Rozdział 1

140 10 0
                                    

     Detektyw (jak to miał w zwyczaju) siedział w wygodnym fotelu i spoglądał przez wielkie okno swojego gabinetu na ulice Warszawy. Mieszkał w kamienicy na ruchliwym skrzyżowaniu. Widział przechodniów, z tej wysokości wyglądających jak mrówki. Jednak żadna "mrówka" nie zmierzała do jego gabinetu. Z każdym dniem coraz bardziej czuł, że mu się nie powiedzie...
     Spojrzał na lustro, w którym ujrzał wysokiego, przystojnego mężczyznę o bujnych, czarnych włosach. Jego twarz nie usmiechała się jak kiedyś, teraz był przygnębiony i osamotniony.
     W tej niekończącej się ciszy zaczął czytać codzienną gazetę. Gdy dostrzegł nagłówek, który brzmiał:

Wczoraj około godziny 22:00 w Wiśle odnaleziono ciało młodej dziewczyny. Prawdopodobnie popełniła samobójstwo...

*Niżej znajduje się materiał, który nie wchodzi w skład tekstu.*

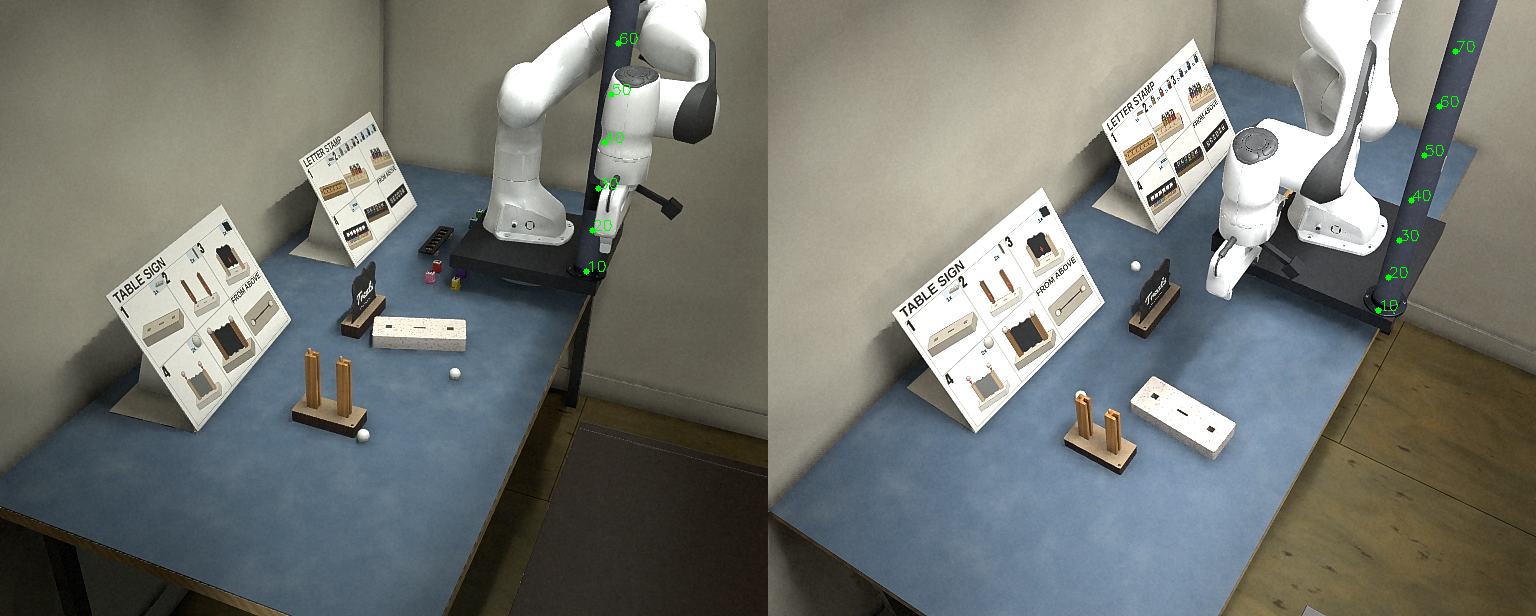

poczuł na chwilę dreszczyk emocji. Dziewczyna miała na imię Claudia. Napisali jeszcze coś w rodzaju kondolencji dla rodziny zmarłej.
     Nagle do drzwi rozległo się pukanie. Detektyw podskoczył i zesztywniał. Czyżby ktoś do niego? Czyżby miał do rozwiązania jakąś sprawę? To wszystko wydawało się dla niego niemożliwe...
     Ledwo zdołał wypowiedzieć "proszę!", klient już był w środku. Była to starsza kobieta, miała na głowie klasyczny, damski kapelusz. Ubrana była w brązowy płaszcz, jej postawa swiadczyła o upartym dążeniu do celu.
     Zanim mężczyzna zdołał coś powiedzieć ta odezwała się pierwsza:
- Dzień dobry! Czy zastałam Pana Michael'a Baker'a?
- Witam. Tak się składa że to ja... W czym mogę pomóc? - odpowiedział.
- Mam do Pana pewną sprawę. Czy mogę wejść???
- Oh, przepraszam, jasne, proszę! - to powiedziawszy wpuścił kobietę do gabinetu.
- Dziękuję - zajęła miejsce na przeciwko Michaela - Nazywam się Ewelina Smith i mam pewną wątpliwość...
- Zamieniam się w słuch - odparł detektyw.
- Otóż... Kojarzy Pan tę sprawe ze śmiercią mojej córki? - gdy to powiedziała można było dostrzec łze koło jej oka.
- Tak, wiem co nie co. Ale zaraz, nie rozumiem... Przecież Claudia popełniła samobójstwo?
- No właśnie z tym do pana przychodzę. Znam ją aż za dobrze i wiem że nigdy by tego nie zrobiła. Sądzę, że to mogłobyć morderstwo...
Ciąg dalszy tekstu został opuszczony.